Having grown up in a large extended family that was very loving but also a symptom of its time, I reached adulthood having a very lopsided view of gender roles. My experience had taught me that men went to work to earn money to support their family while women busied themselves in the home, bringing up children and keeping family life running smoothly in the background. There’s nothing wrong with this family model, but it never felt right to me that this was the only model. But it was ‘normal’.

Then I went to University and met the sort of women who didn’t conform to my own social norms; they were independently ambitious, they intended to invest in their own careers and they knew that anything was possible. They were just like me, really.

And while there I met one particular brilliant woman who is now my wife. She is my intellectual equal, she is supportive not dependent and we encouraged each other to grow in equal, though different, ways. And with her I have had 3 wonderful, challenging, eye-opening daughters.

Just like an ex-smoker can often be the most vehement anti-smoking exponent, I bristle when I see evidence of gender imbalance (from my perspective, usually when it is to the disadvantage of girls and women but I also need to work on recognizing and challenging the casual sexism directed at boys and men).

I’ve lost count of the number of times kind strangers have seen me out with my children and have told me ‘they’re going to cause you trouble in a few years’, specifically because they’re female. Presumably either because my fragile daughters will be constantly buffeted like feathers in a cruel wind or because they’ll retrench into their womanhood, rejecting me and everything male as too alien to their sensibilities to even comprehend. I’m experienced enough to know that both these things will happen sometimes, but because my children are human not because they are female.

Even some wonderful friends tell me enviously how it must be ‘so peaceful’ having 3 young girls in the house, watching them read, draw, sew and whisper collaboratively with each other. It’s true that these things sometimes happen, but there’s also more than an earful of fighting, shouting, running, climbing, breaking things and NOISE. It seems to me that ‘children’ is a much more accurate description than ‘girls’.
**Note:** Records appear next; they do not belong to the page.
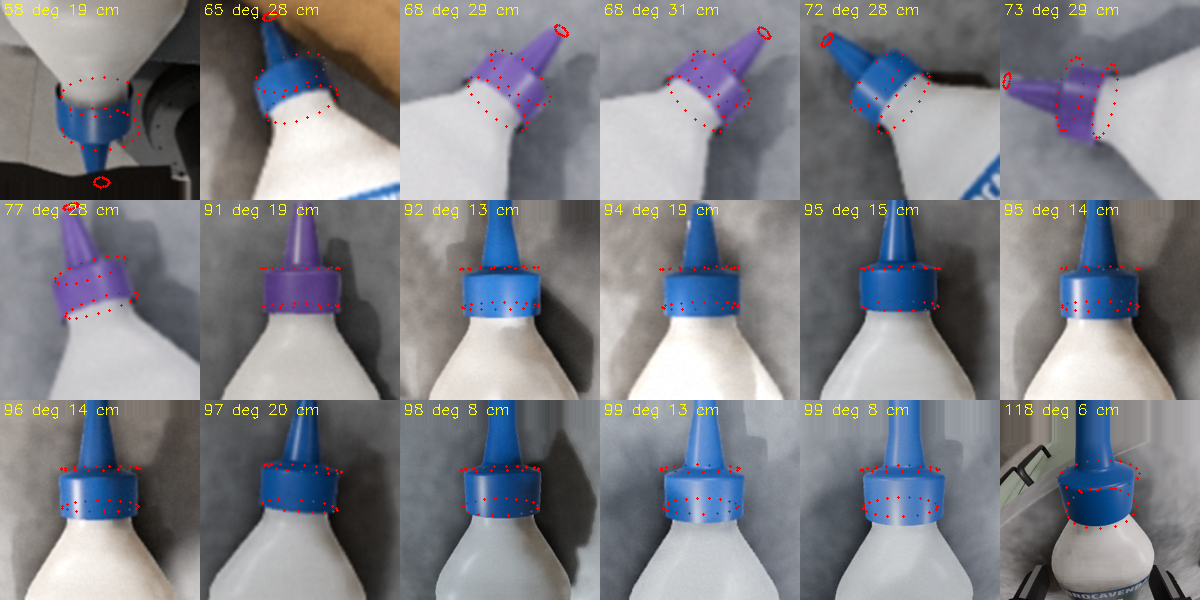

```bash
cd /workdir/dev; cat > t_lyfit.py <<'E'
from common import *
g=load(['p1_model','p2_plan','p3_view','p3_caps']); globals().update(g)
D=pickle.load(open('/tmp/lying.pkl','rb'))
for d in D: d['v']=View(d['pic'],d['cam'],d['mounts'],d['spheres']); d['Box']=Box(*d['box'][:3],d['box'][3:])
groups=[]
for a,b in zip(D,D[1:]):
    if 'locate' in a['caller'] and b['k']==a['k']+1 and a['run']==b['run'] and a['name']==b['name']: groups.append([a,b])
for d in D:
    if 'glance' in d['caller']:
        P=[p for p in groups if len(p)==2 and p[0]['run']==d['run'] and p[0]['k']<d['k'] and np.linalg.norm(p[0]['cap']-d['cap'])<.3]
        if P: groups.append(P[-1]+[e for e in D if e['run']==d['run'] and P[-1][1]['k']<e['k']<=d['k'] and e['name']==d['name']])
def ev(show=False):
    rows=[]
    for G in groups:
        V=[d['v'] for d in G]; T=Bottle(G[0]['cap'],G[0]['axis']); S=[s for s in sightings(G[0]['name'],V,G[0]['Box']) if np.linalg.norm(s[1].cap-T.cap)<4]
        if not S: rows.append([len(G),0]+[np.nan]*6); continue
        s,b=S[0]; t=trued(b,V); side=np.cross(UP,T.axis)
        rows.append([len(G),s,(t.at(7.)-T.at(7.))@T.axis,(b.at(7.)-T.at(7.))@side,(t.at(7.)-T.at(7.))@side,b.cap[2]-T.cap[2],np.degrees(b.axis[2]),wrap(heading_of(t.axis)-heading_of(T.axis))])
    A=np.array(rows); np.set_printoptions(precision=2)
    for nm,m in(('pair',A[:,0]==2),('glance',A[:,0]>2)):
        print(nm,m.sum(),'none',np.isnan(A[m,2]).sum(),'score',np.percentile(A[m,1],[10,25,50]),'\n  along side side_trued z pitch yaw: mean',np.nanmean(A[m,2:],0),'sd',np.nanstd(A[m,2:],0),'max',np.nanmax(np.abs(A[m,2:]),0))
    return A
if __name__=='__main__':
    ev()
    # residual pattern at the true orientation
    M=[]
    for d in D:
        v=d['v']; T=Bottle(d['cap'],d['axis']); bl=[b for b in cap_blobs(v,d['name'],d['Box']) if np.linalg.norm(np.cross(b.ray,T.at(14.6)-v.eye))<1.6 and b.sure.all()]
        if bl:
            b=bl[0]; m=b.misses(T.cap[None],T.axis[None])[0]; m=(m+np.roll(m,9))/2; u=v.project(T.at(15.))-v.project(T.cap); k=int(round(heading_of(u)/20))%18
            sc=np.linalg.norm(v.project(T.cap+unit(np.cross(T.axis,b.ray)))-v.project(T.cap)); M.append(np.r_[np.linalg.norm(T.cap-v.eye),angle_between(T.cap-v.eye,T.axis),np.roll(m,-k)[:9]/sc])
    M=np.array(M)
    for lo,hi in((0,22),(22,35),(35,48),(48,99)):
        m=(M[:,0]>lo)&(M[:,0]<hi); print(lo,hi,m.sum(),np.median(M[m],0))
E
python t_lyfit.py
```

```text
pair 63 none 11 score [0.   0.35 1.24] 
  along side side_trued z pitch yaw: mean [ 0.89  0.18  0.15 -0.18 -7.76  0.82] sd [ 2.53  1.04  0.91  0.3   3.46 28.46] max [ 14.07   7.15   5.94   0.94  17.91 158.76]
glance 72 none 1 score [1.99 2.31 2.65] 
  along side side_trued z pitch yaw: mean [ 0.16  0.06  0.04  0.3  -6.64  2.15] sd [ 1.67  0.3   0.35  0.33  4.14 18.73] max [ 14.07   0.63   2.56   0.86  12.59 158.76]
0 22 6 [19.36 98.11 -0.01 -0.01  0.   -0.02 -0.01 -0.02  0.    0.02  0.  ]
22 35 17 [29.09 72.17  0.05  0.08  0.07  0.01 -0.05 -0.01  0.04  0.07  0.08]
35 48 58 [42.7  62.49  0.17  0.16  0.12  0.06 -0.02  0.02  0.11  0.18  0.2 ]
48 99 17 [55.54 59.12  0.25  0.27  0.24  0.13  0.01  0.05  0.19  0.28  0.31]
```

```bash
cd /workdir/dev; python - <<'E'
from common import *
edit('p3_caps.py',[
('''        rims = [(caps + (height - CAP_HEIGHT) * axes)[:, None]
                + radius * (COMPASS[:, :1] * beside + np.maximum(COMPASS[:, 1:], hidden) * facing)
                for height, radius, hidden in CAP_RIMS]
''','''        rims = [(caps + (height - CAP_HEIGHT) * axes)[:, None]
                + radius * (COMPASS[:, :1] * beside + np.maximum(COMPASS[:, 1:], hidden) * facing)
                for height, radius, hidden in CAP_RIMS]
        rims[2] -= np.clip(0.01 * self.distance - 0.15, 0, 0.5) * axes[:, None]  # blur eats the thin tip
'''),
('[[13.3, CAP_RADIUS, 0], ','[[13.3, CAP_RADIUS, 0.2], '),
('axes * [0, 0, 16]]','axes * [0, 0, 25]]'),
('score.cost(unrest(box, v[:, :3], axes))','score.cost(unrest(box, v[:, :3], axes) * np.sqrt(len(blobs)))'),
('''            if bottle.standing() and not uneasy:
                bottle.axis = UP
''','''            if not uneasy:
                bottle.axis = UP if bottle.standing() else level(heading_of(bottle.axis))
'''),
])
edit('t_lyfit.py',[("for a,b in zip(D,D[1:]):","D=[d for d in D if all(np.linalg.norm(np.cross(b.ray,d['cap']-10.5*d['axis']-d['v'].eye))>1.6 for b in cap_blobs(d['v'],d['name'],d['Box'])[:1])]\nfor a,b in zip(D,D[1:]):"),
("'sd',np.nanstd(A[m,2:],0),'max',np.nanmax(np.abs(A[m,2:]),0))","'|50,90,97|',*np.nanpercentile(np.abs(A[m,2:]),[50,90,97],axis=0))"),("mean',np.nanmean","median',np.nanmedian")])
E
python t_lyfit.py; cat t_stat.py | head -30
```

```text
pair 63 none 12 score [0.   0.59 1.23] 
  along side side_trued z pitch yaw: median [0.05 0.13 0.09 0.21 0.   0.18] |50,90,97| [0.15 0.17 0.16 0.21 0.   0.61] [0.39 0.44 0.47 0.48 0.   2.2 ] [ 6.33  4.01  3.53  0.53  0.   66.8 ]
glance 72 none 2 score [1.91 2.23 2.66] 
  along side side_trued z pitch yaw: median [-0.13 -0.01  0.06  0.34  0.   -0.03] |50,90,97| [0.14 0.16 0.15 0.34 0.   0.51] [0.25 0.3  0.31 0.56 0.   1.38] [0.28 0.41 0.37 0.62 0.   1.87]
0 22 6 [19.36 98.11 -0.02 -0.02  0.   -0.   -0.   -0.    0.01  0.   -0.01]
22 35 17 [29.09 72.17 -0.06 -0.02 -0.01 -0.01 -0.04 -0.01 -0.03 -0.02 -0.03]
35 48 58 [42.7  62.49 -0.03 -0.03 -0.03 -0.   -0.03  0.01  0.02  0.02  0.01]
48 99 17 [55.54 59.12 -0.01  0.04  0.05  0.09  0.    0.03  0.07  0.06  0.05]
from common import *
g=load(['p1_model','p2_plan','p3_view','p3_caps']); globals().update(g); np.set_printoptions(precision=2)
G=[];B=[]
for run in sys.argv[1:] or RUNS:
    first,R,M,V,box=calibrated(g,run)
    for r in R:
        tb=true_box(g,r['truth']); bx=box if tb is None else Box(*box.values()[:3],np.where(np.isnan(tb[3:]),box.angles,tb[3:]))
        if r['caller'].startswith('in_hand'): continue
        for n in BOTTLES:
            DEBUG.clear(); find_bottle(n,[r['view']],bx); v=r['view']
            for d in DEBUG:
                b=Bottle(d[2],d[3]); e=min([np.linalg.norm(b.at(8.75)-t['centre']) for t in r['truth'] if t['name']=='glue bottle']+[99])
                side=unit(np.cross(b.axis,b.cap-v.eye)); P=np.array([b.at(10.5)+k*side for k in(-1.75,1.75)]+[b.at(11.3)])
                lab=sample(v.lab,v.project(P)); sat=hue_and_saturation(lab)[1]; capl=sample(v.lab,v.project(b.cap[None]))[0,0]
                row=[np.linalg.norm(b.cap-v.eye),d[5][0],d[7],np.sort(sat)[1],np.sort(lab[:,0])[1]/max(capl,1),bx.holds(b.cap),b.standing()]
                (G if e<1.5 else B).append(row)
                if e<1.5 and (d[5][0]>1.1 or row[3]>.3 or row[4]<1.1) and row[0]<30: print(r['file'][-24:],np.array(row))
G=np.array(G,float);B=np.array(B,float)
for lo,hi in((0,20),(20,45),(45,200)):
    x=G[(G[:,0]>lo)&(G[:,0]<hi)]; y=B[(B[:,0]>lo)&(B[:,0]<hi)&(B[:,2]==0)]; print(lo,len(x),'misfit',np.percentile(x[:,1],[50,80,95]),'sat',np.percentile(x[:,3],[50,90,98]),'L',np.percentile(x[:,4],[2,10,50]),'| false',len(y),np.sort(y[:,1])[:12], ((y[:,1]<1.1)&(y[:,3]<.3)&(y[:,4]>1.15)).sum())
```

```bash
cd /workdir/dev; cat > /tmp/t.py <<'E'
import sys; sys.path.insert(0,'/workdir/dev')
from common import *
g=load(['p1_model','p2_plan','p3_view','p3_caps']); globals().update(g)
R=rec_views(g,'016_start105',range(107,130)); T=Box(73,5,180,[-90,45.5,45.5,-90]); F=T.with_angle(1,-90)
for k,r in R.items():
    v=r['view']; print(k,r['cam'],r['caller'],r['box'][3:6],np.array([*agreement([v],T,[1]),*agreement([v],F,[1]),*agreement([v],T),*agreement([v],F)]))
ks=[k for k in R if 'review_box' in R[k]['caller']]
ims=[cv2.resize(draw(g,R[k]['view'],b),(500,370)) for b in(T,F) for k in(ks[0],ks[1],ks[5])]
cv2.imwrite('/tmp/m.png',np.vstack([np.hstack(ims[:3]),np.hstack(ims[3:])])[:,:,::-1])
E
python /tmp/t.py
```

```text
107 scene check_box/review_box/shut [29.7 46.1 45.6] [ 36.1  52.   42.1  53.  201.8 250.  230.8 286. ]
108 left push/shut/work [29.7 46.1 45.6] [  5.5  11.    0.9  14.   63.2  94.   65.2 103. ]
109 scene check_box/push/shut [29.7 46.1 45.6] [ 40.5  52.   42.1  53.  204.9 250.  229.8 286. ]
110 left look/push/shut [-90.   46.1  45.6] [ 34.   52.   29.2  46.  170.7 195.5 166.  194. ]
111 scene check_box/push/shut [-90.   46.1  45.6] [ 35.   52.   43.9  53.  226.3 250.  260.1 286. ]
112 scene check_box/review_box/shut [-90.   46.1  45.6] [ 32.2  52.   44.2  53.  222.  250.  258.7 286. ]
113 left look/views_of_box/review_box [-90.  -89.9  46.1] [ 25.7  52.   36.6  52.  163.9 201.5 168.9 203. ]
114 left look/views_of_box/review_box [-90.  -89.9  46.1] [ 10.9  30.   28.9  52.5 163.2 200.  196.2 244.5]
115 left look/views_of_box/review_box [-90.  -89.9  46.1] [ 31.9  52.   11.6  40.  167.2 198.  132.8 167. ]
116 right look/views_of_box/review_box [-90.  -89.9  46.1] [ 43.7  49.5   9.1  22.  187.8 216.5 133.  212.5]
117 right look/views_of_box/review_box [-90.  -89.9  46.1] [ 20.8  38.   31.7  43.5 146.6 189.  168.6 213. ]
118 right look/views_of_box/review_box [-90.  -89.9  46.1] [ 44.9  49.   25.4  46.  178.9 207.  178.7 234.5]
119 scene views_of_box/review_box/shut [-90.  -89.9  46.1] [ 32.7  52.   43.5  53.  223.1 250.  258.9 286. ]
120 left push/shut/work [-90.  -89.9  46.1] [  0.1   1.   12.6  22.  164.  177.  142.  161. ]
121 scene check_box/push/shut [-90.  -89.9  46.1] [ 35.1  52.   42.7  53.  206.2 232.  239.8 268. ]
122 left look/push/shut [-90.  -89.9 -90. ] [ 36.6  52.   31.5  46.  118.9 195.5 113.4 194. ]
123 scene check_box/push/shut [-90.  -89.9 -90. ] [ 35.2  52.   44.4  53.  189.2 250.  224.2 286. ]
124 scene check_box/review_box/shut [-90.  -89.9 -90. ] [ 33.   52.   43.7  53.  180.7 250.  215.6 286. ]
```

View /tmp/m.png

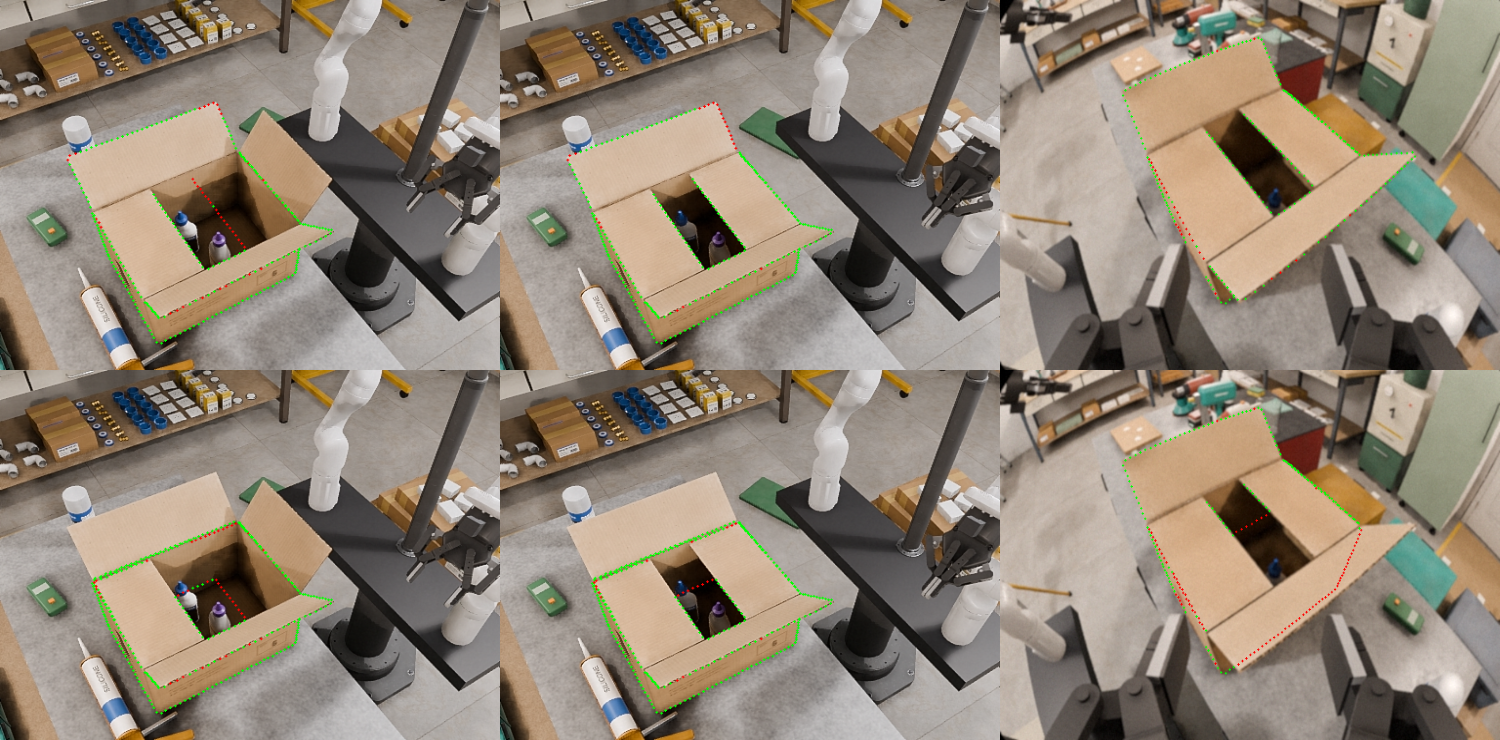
With my daughters’ permission and with my wife’s support, I intend to help them grow up realising that they can do and be anything that their particular skills and desires allow. That they should expect the world to treat them equally with men but that they also need to reciprocate. That they have as much in common with, as differences to, both other men and women. Equally.

That their dad is a feminist, because gender equality is a right not a choice.

I jumped at the chance to become Co-Chair of ONE, Dentsu Aegis Network’s gender equality network, because it allows me to bring a passion in my personal life into my work life. I’ve already been hugely impressed by the different perspectives that women and men have brought to discussions on this subject and by the commitment that both individuals and the company have made to promoting and celebrating gender equality across our business and beyond.

My personal pledge is to keep an eye out for gender discrimination and to challenge it then and there to help #ConquerTheDivide.